Implementation

Structure

The code is organized into the following modules:

surface_ops: FFT-based surface operators.
kernels: Laplace and Biot-Savart kernels.
integrals: baseline direct-sum surface quadrature.
singular_quadrature: POU + polar quadrature.
boundary_integral: surface integrals with singular correction.
virtual_casing: high-level API for on-surface/off-surface fields and gradients.

Design Decisions

Static Shapes

JAX compiles for fixed shapes. We select quadrature sizes on the Python side, then use JIT-compiled kernels for the actual evaluation.

Mixed Precision

Mixed precision is allowed. The default policy is:

Inputs can be float32.
Accumulations are promoted to float64 when required for accuracy.

Custom VJPs

Boundary integrals can be memory-intensive. We plan to implement custom_vjp rules that re-evaluate kernels during the backward pass instead of storing large intermediates.

Compatibility with Reference Code

The goal is bitwise-identical results for small test cases, and numerical parity for larger grids. All critical numerics and normalizations follow the BIEST implementation [BIEST] and the formulation in [MCO2019].

Boundary Integrals (Baseline)

The first JAX implementation uses a direct-sum quadrature:

\[\begin{split}u(x_i) = \\sum_{j} K(x_i, x_j) \\, f_j \\, w_j\end{split}\]

where w_j is the area element returned by SurfNormalAreaElem. This reproduces the far-field part of BIEST’s Nyström evaluation.

The singular correction used by BIEST (partition-of-unity + polar quadrature) is not yet replicated. The baseline is therefore expected to deviate near the diagonal, and is used to build the parity harness and profiling instrumentation before introducing the full correction.

The direct-sum implementation is chunked to limit memory use and is JIT-compatible using jax.lax.scan.

Singular Correction (Laplace FxdU / Fxd2U)

We implement the BIEST partition-of-unity correction for both LaplaceFxdU (grad G) and LaplaceFxd2U (hyper-singular second derivatives):

A local patch is extracted around each target point.
A grid POU term subtracts the singular contribution from the trapezoidal rule.
A polar quadrature term adds back the singular part using Lagrange interpolation from the patch to polar nodes.
Hedgehog quadrature (order 8) is used for the Fxd2U corrections.

This supports parity for both ComputeB and ComputeGradB on on-surface targets.

Internal Field Variants

Internal fields are derived by sign flips relative to the external formulation:

\[\mathbf{B}_{\mathrm{int}} = \frac{1}{2}\mathbf{B} - \nabla G[\sigma] - \nabla \times G[\mathbf{K}],\]

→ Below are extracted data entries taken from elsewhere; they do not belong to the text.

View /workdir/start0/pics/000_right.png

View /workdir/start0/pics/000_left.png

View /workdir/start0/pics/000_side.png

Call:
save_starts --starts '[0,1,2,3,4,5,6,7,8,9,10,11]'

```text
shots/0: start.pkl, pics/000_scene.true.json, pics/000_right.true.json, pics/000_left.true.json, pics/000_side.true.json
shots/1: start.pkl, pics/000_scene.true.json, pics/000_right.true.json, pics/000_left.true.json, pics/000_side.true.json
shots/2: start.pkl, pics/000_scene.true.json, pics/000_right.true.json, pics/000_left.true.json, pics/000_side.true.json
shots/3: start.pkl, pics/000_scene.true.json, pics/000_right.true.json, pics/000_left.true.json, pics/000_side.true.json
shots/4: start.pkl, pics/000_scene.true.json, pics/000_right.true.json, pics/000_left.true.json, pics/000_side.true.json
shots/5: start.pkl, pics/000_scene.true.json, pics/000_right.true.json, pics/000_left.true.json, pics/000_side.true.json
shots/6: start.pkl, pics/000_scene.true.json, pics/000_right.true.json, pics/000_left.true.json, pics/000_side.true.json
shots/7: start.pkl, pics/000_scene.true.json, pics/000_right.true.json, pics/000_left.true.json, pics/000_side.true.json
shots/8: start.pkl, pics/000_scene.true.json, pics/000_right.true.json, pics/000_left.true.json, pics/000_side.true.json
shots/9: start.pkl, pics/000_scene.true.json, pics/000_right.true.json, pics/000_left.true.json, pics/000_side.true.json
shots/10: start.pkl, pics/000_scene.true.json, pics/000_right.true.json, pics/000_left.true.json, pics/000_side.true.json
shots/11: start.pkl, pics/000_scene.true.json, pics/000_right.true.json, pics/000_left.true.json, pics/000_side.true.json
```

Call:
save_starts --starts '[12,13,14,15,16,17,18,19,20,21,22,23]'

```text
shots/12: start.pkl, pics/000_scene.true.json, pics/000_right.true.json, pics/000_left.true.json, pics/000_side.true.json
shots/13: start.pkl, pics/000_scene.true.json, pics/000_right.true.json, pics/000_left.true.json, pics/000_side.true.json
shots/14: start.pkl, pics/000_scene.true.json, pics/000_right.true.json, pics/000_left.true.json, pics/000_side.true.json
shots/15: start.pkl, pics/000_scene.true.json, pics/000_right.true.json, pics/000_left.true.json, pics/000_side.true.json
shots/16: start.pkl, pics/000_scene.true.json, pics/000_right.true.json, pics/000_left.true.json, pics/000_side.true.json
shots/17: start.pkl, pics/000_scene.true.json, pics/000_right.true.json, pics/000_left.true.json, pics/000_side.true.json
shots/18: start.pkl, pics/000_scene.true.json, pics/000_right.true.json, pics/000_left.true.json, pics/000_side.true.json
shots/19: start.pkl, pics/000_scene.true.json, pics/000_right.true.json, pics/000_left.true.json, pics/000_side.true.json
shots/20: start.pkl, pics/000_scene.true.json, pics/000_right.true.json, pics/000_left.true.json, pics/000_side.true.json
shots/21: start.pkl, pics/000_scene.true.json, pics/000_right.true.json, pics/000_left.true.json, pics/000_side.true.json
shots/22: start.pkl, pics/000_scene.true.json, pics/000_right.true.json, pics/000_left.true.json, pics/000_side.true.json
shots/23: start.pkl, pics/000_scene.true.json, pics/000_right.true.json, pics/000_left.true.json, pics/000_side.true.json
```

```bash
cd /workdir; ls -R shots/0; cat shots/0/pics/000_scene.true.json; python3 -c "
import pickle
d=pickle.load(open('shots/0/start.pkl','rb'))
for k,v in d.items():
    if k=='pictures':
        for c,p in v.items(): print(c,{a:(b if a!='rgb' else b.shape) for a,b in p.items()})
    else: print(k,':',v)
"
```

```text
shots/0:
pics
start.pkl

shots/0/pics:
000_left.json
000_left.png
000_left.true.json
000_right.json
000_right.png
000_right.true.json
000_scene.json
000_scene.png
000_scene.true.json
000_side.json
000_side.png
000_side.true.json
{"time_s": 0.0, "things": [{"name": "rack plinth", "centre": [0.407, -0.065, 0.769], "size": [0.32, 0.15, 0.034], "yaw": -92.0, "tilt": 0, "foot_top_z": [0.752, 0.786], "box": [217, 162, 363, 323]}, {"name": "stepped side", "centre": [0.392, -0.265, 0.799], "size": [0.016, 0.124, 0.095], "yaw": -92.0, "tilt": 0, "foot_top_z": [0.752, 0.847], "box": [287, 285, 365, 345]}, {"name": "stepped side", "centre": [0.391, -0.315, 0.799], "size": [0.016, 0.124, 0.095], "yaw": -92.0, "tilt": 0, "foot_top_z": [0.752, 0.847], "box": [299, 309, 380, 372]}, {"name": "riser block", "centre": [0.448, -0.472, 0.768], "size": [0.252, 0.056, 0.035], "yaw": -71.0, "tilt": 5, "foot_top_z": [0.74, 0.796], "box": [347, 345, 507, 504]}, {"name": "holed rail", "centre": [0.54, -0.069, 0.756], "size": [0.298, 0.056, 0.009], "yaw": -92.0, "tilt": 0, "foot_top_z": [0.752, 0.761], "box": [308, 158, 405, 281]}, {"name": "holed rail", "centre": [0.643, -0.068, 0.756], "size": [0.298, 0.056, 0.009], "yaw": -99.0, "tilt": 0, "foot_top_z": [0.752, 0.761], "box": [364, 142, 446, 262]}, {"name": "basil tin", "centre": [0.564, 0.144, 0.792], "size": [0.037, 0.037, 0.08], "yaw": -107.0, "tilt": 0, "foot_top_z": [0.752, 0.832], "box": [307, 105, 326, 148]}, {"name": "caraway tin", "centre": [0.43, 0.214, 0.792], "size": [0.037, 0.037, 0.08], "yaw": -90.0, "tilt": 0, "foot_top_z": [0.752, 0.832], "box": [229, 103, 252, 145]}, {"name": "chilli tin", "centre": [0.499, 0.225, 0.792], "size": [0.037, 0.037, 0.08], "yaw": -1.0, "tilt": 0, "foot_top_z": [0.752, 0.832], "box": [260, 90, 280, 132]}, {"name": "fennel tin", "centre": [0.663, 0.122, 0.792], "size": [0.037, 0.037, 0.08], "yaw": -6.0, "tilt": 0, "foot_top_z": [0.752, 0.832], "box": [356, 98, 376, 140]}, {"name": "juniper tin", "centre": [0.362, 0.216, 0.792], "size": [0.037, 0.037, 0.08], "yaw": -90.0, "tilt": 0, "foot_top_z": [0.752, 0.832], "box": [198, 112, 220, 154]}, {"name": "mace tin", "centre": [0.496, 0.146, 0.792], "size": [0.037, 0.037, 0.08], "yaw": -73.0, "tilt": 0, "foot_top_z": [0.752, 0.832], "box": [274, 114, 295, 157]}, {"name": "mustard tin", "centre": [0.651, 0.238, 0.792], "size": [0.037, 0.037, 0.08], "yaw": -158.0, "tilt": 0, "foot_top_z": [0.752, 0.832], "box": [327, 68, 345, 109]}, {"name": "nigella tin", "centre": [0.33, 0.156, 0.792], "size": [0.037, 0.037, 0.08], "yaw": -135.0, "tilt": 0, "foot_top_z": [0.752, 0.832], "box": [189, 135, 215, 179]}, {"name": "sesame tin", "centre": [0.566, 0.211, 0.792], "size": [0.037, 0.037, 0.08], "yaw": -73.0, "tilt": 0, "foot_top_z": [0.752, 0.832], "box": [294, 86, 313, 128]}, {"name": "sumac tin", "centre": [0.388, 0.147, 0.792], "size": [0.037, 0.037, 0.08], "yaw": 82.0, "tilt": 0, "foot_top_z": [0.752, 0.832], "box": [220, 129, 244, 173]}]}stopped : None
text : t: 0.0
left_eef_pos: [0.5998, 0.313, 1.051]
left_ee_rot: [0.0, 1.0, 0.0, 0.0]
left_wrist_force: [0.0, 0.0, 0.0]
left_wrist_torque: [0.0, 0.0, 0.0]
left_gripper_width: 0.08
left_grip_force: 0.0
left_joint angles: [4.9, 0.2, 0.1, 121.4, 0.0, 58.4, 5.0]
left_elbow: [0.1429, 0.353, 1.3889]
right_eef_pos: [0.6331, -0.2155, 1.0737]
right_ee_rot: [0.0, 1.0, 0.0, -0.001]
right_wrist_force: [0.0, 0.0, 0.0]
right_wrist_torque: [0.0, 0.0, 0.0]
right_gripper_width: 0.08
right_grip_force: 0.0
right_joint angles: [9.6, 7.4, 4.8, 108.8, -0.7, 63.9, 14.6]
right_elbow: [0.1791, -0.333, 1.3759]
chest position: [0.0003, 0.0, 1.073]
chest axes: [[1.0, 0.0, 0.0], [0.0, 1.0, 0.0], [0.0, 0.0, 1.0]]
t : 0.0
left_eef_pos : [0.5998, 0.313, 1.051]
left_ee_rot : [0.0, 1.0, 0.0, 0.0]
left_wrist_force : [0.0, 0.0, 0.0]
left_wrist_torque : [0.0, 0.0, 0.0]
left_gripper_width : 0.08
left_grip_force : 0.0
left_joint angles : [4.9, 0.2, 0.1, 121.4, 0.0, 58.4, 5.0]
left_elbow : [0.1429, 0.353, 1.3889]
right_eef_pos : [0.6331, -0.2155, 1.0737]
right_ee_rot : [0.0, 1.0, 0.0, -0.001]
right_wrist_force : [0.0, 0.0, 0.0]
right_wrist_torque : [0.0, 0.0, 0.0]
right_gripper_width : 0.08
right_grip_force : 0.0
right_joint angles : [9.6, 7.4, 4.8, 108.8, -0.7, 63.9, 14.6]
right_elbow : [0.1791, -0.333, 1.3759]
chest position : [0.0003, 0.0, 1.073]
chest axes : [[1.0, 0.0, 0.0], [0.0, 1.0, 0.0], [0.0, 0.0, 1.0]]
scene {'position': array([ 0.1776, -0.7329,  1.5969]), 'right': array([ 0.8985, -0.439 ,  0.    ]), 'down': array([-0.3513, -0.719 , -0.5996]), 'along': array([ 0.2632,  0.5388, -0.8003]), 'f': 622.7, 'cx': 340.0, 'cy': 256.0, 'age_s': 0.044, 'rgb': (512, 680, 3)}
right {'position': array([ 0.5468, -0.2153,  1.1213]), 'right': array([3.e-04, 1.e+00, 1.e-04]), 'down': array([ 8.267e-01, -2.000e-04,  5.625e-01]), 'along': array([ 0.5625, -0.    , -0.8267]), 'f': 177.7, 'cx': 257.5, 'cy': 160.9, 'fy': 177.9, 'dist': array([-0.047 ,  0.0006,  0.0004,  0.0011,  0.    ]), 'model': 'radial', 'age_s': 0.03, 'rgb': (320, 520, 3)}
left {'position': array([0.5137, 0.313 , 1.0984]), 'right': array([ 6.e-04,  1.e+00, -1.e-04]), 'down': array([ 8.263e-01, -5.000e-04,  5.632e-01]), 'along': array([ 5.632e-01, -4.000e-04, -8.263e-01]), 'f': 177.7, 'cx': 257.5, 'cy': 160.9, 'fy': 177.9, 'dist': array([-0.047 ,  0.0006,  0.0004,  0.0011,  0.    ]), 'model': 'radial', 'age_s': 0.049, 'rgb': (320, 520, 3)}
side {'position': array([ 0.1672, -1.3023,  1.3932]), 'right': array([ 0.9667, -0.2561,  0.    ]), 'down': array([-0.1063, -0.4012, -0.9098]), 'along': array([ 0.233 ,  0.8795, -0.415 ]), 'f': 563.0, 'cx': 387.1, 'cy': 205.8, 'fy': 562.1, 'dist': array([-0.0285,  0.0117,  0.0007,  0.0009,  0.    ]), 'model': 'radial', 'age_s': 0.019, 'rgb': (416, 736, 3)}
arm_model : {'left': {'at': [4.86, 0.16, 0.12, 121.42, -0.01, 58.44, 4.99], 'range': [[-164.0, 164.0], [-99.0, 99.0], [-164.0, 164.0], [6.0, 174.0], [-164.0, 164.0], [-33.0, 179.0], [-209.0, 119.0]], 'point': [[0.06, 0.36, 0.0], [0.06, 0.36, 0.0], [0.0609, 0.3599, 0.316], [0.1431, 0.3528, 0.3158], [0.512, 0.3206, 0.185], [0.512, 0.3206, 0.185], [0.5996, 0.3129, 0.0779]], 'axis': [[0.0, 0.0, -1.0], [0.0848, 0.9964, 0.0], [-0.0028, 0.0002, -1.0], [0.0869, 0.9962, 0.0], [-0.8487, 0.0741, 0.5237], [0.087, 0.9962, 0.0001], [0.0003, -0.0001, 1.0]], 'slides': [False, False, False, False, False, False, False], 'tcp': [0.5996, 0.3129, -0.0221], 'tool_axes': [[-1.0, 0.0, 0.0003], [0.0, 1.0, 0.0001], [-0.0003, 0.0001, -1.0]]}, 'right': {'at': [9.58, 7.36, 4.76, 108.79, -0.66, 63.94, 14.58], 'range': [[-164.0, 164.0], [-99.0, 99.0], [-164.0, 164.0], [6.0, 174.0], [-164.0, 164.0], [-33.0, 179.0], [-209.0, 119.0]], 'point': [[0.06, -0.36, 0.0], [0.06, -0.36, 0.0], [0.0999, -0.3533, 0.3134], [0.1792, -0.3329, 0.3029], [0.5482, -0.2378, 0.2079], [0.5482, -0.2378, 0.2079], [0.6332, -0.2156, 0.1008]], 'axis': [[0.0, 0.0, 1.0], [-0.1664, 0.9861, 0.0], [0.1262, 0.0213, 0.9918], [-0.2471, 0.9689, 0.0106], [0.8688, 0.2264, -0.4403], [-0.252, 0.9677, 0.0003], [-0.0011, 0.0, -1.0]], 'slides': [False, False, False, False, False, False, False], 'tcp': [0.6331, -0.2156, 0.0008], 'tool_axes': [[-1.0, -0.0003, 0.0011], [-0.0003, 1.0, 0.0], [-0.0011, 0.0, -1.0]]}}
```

\[\nabla \mathbf{B}_{\mathrm{int}} = - \nabla \mathbf{B}_{\mathrm{ext}}.\]

The JAX implementation exposes:

compute_internal_B (on-surface)
compute_internal_gradB (on-surface)
compute_internal_B_offsurf (off-surface)
compute_internal_gradB_offsurf (off-surface)

These mirror the C++ API names and are validated in parity tests.

Off-Surface Baseline

For off-surface targets the kernels are non-singular. The implementation evaluates:

\[\begin{split}\mathbf{B}_{\mathrm{ext}}(x) = \\nabla G[B\\cdot n](x) - \\text{BiotSavart}[J](x)\end{split}\]

and the corresponding field gradient:

\[(\nabla \mathbf{B}_{\mathrm{ext}})_{k i} = \varepsilon_{k \ell m}\,\partial_i\partial_\ell G[K_m] + \partial_i\partial_k G[\sigma].\]

Optional Fourier upsampling improves accuracy. For off-surface GradB, the default parity path uses the base resampled grid (matching the reference C++ implementation), with an optional adaptive mode enabled for higher accuracy.

Off-Surface GradB

Off-surface GradB is evaluated with the same second-derivative kernel used on-surface, but without singular correction. The JAX path uses laplace_fxd2_u_eval_vec for the vector density and assembles the curl term to match the reference implementation. An adaptive option is available to reuse the refined grid selected by the LaplaceDxU self-test.